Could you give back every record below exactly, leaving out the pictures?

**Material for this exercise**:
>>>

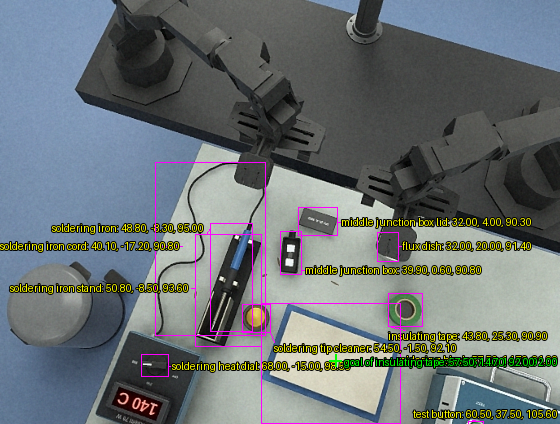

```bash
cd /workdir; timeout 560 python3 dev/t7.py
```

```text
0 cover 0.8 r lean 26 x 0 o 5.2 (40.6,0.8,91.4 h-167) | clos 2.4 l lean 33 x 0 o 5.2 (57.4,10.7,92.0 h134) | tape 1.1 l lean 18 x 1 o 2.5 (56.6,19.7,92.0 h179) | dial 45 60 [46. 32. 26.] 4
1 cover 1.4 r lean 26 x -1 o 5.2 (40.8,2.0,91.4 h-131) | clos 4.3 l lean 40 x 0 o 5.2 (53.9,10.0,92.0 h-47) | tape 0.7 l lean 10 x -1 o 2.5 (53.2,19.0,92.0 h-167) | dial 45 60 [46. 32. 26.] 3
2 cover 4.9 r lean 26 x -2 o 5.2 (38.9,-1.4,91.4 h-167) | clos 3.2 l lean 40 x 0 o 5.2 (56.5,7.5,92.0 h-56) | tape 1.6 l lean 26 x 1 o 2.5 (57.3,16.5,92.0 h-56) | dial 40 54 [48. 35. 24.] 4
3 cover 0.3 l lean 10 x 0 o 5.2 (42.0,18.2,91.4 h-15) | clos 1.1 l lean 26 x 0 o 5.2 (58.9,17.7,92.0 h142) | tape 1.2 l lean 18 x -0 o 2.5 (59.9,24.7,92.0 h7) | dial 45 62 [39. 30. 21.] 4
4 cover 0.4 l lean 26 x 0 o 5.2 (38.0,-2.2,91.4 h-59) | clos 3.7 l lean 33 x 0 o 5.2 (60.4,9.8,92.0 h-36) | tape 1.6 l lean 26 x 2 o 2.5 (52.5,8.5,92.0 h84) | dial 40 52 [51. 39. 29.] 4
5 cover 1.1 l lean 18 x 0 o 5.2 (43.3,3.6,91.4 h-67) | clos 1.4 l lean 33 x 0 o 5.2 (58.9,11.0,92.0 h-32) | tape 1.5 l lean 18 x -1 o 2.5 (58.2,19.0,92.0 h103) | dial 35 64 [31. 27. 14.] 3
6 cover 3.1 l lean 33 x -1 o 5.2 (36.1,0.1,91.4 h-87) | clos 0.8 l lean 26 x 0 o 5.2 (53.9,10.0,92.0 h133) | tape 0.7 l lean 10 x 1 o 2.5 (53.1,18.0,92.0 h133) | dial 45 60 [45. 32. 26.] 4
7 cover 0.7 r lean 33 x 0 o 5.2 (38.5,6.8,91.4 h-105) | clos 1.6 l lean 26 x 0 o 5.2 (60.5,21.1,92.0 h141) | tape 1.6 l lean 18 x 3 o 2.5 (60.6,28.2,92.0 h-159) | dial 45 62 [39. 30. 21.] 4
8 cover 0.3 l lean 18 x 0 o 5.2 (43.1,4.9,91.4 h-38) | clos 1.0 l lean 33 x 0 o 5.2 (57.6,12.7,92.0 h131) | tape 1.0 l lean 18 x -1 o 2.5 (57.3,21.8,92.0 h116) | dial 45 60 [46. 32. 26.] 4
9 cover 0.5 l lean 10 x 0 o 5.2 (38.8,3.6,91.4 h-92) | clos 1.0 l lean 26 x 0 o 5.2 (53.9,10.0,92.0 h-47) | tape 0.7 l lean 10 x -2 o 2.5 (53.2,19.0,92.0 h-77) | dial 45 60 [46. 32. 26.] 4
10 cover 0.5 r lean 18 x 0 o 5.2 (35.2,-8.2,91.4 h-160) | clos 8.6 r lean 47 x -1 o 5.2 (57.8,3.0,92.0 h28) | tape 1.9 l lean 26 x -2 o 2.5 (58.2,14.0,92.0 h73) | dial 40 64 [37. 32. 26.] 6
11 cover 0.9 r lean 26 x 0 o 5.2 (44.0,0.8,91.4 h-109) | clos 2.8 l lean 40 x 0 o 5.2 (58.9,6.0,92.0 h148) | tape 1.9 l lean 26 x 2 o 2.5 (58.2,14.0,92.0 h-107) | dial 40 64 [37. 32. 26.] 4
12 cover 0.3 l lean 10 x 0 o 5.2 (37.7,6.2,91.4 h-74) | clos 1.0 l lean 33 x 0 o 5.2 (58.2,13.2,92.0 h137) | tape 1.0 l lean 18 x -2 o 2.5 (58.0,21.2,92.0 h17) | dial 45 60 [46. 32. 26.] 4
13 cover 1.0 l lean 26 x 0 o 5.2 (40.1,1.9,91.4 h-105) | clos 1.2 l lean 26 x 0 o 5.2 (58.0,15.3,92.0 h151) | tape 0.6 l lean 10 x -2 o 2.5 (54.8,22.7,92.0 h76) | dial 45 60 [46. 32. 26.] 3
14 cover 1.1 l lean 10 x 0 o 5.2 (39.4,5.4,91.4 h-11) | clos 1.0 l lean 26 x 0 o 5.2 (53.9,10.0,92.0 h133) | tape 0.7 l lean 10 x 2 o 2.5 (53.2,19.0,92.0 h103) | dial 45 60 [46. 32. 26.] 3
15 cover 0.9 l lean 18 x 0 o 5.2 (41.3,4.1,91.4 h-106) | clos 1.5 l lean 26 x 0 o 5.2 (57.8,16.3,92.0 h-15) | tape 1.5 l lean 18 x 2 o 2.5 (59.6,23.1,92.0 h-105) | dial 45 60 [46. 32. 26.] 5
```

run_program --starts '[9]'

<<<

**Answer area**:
```bash
cd /workdir; timeout 560 python3 dev/t7.py
```

```text
0 cover 0.8 r lean 26 x 0 o 5.2 (40.6,0.8,91.4 h-167) | clos 2.4 l lean 33 x 0 o 5.2 (57.4,10.7,92.0 h134) | tape 1.1 l lean 18 x 1 o 2.5 (56.6,19.7,92.0 h179) | dial 45 60 [46. 32. 26.] 4
1 cover 1.4 r lean 26 x -1 o 5.2 (40.8,2.0,91.4 h-131) | clos 4.3 l lean 40 x 0 o 5.2 (53.9,10.0,92.0 h-47) | tape 0.7 l lean 10 x -1 o 2.5 (53.2,19.0,92.0 h-167) | dial 45 60 [46. 32. 26.] 3
2 cover 4.9 r lean 26 x -2 o 5.2 (38.9,-1.4,91.4 h-167) | clos 3.2 l lean 40 x 0 o 5.2 (56.5,7.5,92.0 h-56) | tape 1.6 l lean 26 x 1 o 2.5 (57.3,16.5,92.0 h-56) | dial 40 54 [48. 35. 24.] 4
3 cover 0.3 l lean 10 x 0 o 5.2 (42.0,18.2,91.4 h-15) | clos 1.1 l lean 26 x 0 o 5.2 (58.9,17.7,92.0 h142) | tape 1.2 l lean 18 x -0 o 2.5 (59.9,24.7,92.0 h7) | dial 45 62 [39. 30. 21.] 4
4 cover 0.4 l lean 26 x 0 o 5.2 (38.0,-2.2,91.4 h-59) | clos 3.7 l lean 33 x 0 o 5.2 (60.4,9.8,92.0 h-36) | tape 1.6 l lean 26 x 2 o 2.5 (52.5,8.5,92.0 h84) | dial 40 52 [51. 39. 29.] 4
5 cover 1.1 l lean 18 x 0 o 5.2 (43.3,3.6,91.4 h-67) | clos 1.4 l lean 33 x 0 o 5.2 (58.9,11.0,92.0 h-32) | tape 1.5 l lean 18 x -1 o 2.5 (58.2,19.0,92.0 h103) | dial 35 64 [31. 27. 14.] 3
6 cover 3.1 l lean 33 x -1 o 5.2 (36.1,0.1,91.4 h-87) | clos 0.8 l lean 26 x 0 o 5.2 (53.9,10.0,92.0 h133) | tape 0.7 l lean 10 x 1 o 2.5 (53.1,18.0,92.0 h133) | dial 45 60 [45. 32. 26.] 4
7 cover 0.7 r lean 33 x 0 o 5.2 (38.5,6.8,91.4 h-105) | clos 1.6 l lean 26 x 0 o 5.2 (60.5,21.1,92.0 h141) | tape 1.6 l lean 18 x 3 o 2.5 (60.6,28.2,92.0 h-159) | dial 45 62 [39. 30. 21.] 4
8 cover 0.3 l lean 18 x 0 o 5.2 (43.1,4.9,91.4 h-38) | clos 1.0 l lean 33 x 0 o 5.2 (57.6,12.7,92.0 h131) | tape 1.0 l lean 18 x -1 o 2.5 (57.3,21.8,92.0 h116) | dial 45 60 [46. 32. 26.] 4
9 cover 0.5 l lean 10 x 0 o 5.2 (38.8,3.6,91.4 h-92) | clos 1.0 l lean 26 x 0 o 5.2 (53.9,10.0,92.0 h-47) | tape 0.7 l lean 10 x -2 o 2.5 (53.2,19.0,92.0 h-77) | dial 45 60 [46. 32. 26.] 4
10 cover 0.5 r lean 18 x 0 o 5.2 (35.2,-8.2,91.4 h-160) | clos 8.6 r lean 47 x -1 o 5.2 (57.8,3.0,92.0 h28) | tape 1.9 l lean 26 x -2 o 2.5 (58.2,14.0,92.0 h73) | dial 40 64 [37. 32. 26.] 6
11 cover 0.9 r lean 26 x 0 o 5.2 (44.0,0.8,91.4 h-109) | clos 2.8 l lean 40 x 0 o 5.2 (58.9,6.0,92.0 h148) | tape 1.9 l lean 26 x 2 o 2.5 (58.2,14.0,92.0 h-107) | dial 40 64 [37. 32. 26.] 4
12 cover 0.3 l lean 10 x 0 o 5.2 (37.7,6.2,91.4 h-74) | clos 1.0 l lean 33 x 0 o 5.2 (58.2,13.2,92.0 h137) | tape 1.0 l lean 18 x -2 o 2.5 (58.0,21.2,92.0 h17) | dial 45 60 [46. 32. 26.] 4
13 cover 1.0 l lean 26 x 0 o 5.2 (40.1,1.9,91.4 h-105) | clos 1.2 l lean 26 x 0 o 5.2 (58.0,15.3,92.0 h151) | tape 0.6 l lean 10 x -2 o 2.5 (54.8,22.7,92.0 h76) | dial 45 60 [46. 32. 26.] 3
14 cover 1.1 l lean 10 x 0 o 5.2 (39.4,5.4,91.4 h-11) | clos 1.0 l lean 26 x 0 o 5.2 (53.9,10.0,92.0 h133) | tape 0.7 l lean 10 x 2 o 2.5 (53.2,19.0,92.0 h103) | dial 45 60 [46. 32. 26.] 3
15 cover 0.9 l lean 18 x 0 o 5.2 (41.3,4.1,91.4 h-106) | clos 1.5 l lean 26 x 0 o 5.2 (57.8,16.3,92.0 h-15) | tape 1.5 l lean 18 x 2 o 2.5 (59.6,23.1,92.0 h-105) | dial 45 60 [46. 32. 26.] 5
```

run_program --starts '[9]'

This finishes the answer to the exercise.